Dari sudut pandang tertentu, ini akan jauh lebih langka daripada teknik untuk memadatkan kehendak spiritual dan roh primordial. Tingkat peningkatan lautan kesadaran seseorang akan berhubungan langsung dengan bakat kultivator, teknik kultivasi, dan takdirnya sendiri.
 
Ia tidak menyangka telah menemukan teknik sejati untuk memadatkan lautan kesadarannya dan ia percaya bahwa ini jauh lebih berharga daripada Emas Berat. Pemuda di depannya hanya menunjukkan pengantar singkatnya sambil menyimpan bagian lainnya untuk dirinya sendiri. Namun, Mo Wuji percaya bahwa itu sudah lebih dari cukup karena jika ia membaca seluruh gulungan itu, hal itu mungkin akan memengaruhi pemahamannya tentang lautan kesadaran.
 
“Guru Pil Mo, gulungan yang belum lengkap ini jelas bermanfaat bagi roh purba, itulah sebabnya saya ingin mencoba mengolahnya dengan Pil Zhi Desolate. Jika Guru Pil Mo bersedia membantu saya meracik Pil Zhi Desolate, gulungan yang belum lengkap ini akan menjadi milik Anda,” kata pemuda itu dengan tenang.
 
“Baiklah,” Mo Wuji tidak membuang waktu lagi dan tanpa ragu memegang gulungan itu sebelum berkata kepada pemuda itu, “Bawalah ramuan yang dibutuhkan untuk Pil Zhi Desolate dan juga lokasi Rumput Heavenly Desolate.”
 
Pemuda itu kini yang terkejut karena ia tidak menyangka negosiasi akan semudah ini. Ia berpikir Mo Wuji mungkin curiga bahwa ia telah menyembunyikan bagian gulungan yang tersisa. Ia bahkan telah memikirkan alasan untuk mengatakan hal itu kepada Mo Wuji, itulah sebabnya ia benar-benar tidak menyangka Mo Wuji akan menolak membicarakannya sama sekali.
 
“Ya, ini bahan-bahan dan lokasi Rumput Gurun Surgawi,” Pemuda itu bereaksi sangat cepat sambil menyerahkan cincin penyimpanan kepada Mo Wuji.
 
Setelah empat jam, Mo Wuji berhasil meracik empat batch Pil Zhi Desolate.

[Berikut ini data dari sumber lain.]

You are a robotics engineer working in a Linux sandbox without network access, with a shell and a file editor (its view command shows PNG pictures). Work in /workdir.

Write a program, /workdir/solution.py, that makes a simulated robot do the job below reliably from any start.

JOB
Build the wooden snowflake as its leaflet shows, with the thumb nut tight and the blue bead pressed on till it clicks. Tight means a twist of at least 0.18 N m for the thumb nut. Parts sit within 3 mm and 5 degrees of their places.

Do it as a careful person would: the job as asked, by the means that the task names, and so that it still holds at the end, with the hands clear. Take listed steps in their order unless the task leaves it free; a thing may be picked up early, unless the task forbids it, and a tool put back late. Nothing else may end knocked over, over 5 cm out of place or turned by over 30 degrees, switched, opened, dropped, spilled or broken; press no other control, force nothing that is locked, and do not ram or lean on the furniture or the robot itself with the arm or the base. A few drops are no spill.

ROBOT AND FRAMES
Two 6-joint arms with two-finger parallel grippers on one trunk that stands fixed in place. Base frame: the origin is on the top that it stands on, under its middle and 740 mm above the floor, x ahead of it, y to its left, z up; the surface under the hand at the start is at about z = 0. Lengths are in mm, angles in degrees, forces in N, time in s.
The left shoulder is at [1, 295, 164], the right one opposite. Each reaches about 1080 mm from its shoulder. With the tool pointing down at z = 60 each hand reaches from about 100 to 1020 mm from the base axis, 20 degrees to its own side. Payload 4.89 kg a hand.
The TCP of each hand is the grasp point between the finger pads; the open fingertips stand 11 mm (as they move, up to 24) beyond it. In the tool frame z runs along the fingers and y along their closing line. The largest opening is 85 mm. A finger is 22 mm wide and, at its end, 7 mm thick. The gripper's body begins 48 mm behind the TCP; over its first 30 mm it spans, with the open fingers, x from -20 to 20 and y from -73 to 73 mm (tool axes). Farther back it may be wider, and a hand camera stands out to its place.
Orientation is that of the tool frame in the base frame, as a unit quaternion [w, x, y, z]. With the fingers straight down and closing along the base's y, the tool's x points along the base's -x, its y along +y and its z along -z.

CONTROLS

Karena Pil Zhi Desolate adalah pil abadi Tingkat 5, itu terlalu mudah bagi Mo Wuji.
 
“Siapa namamu?” Mo Wuji menyerahkan pil-pil itu kepada pemuda tersebut sebelum tiba-tiba bertanya kepadanya.
 
“Tai Shixiao,” Pemuda itu masih terkejut dengan kecepatan Mo Wuji dalam meracik obat, dan ketika Mo Wuji tiba-tiba bertanya kepadanya, dia menjawab tanpa sadar.
 
“Baiklah, kau boleh pergi sekarang,” Mo Wuji mengangguk saat melihat Tai Shixiao menerima pilnya.
 
Dalam perjalanan keluar dari Rumah Peristirahatan Ngarai Surgawi, Tai Shixiao masih merasa kesal karena dia memberi tahu Mo Wuji namanya.
 
Setelah mengantar Tai Shixiao pergi, Mo Wuji tidak melanjutkan analisis Teknik Suci Laut Bintang karena teknik seperti ini bukanlah sesuatu yang bisa ia kuasai hanya dalam beberapa hari, bahkan dengan saluran wahyu dao-nya. Yang ingin ia lakukan sekarang adalah meninggalkan Kota Abadi Jurang Surgawi bersama Da Huang untuk mengunjungi Jurang Surgawi Para Dewa.
 

 
“Bang!” Dua bayangan mendarat di luar pintu masuk sebuah rumah pedagang di Kota Jurang Surgawi dan semua kultivator lainnya menyingkir melihat darah yang berceceran.
 
Mereka yang mengetahui peraturan di Kota Jurang Surgawi menghela napas karena kedua orang ini pasti dikejar oleh orang lain dan akhirnya tidak punya tempat untuk melarikan diri, itulah sebabnya mereka menerobos batasan Kota Jurang Surgawi dan masuk secara paksa.
 
Perlu diketahui bahwa susunan pertahanan Kota Jurang Surgawi tidak akan selalu aktif sepenuhnya dan seorang Kaisar Abadi biasa pun mampu menembusnya.
 
Namun, mampu menembusnya bukan berarti seseorang akan cukup berani untuk melakukannya. Seseorang harus bertanggung jawab jika ia merobek batasan Kota Jurang Surgawi dan siapa pun yang berani melakukan hal seperti itu akan langsung menjadi musuh besar Kota Jurang Surgawi.
 
“Aku mengenali kedua biarawati abadi itu; mereka ada di forum perdagangan Kota Jurang Surgawi beberapa hari yang lalu…” Terdengar percakapan kecil dari dalam kerumunan.
 
“Aku juga mengetahui keberadaan mereka. Mereka sedang mengejar tetua Sekte Petir, Qi Junyi, dan aku tidak menyangka mereka akan menderita luka parah hingga harus memaksa diri untuk kembali ke sini.”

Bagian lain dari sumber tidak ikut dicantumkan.